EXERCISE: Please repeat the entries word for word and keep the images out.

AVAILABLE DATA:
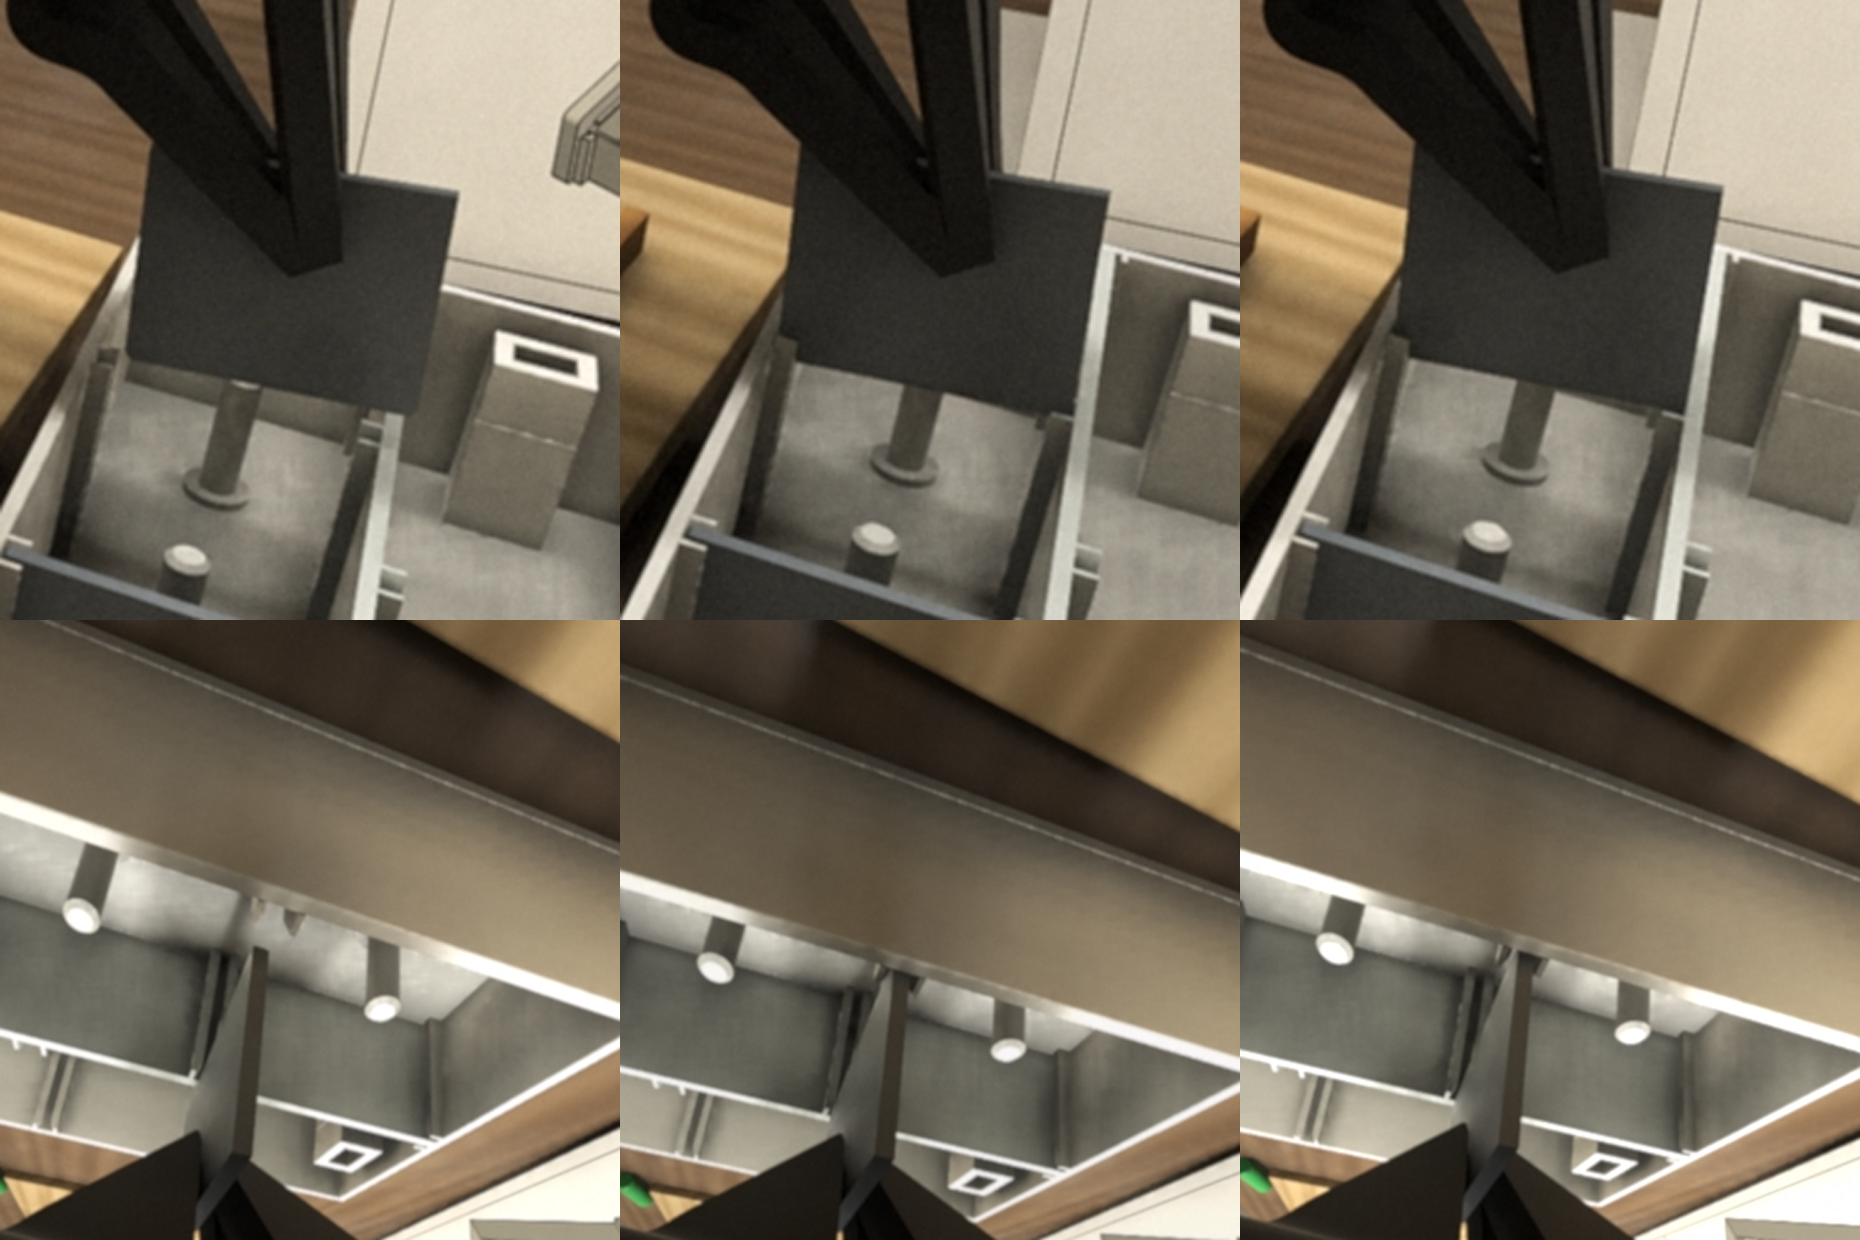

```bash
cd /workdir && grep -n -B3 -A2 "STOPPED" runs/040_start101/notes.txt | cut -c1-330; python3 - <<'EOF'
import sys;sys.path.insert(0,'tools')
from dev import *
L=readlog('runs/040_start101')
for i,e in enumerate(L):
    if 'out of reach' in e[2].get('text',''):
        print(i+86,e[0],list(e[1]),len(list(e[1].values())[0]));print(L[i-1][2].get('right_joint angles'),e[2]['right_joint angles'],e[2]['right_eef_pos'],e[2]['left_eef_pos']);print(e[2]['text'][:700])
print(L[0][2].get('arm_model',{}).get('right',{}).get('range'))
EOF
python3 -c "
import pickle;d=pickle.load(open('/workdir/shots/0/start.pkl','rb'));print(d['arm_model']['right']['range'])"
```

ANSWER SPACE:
```bash
cd /workdir && grep -n -B3 -A2 "STOPPED" runs/040_start101/notes.txt | cut -c1-330; python3 - <<'EOF'
import sys;sys.path.insert(0,'tools')
from dev import *
L=readlog('runs/040_start101')
for i,e in enumerate(L):
    if 'out of reach' in e[2].get('text',''):
        print(i+86,e[0],list(e[1]),len(list(e[1].values())[0]));print(L[i-1][2].get('right_joint angles'),e[2]['right_joint angles'],e[2]['right_eef_pos'],e[2]['left_eef_pos']);print(e[2]['text'][:700])
print(L[0][2].get('arm_model',{}).get('right',{}).get('range'))
EOF
python3 -c "
import pickle;d=pickle.load(open('/workdir/shots/0/start.pkl','rb'));print(d['arm_model']['right']['range'])"
```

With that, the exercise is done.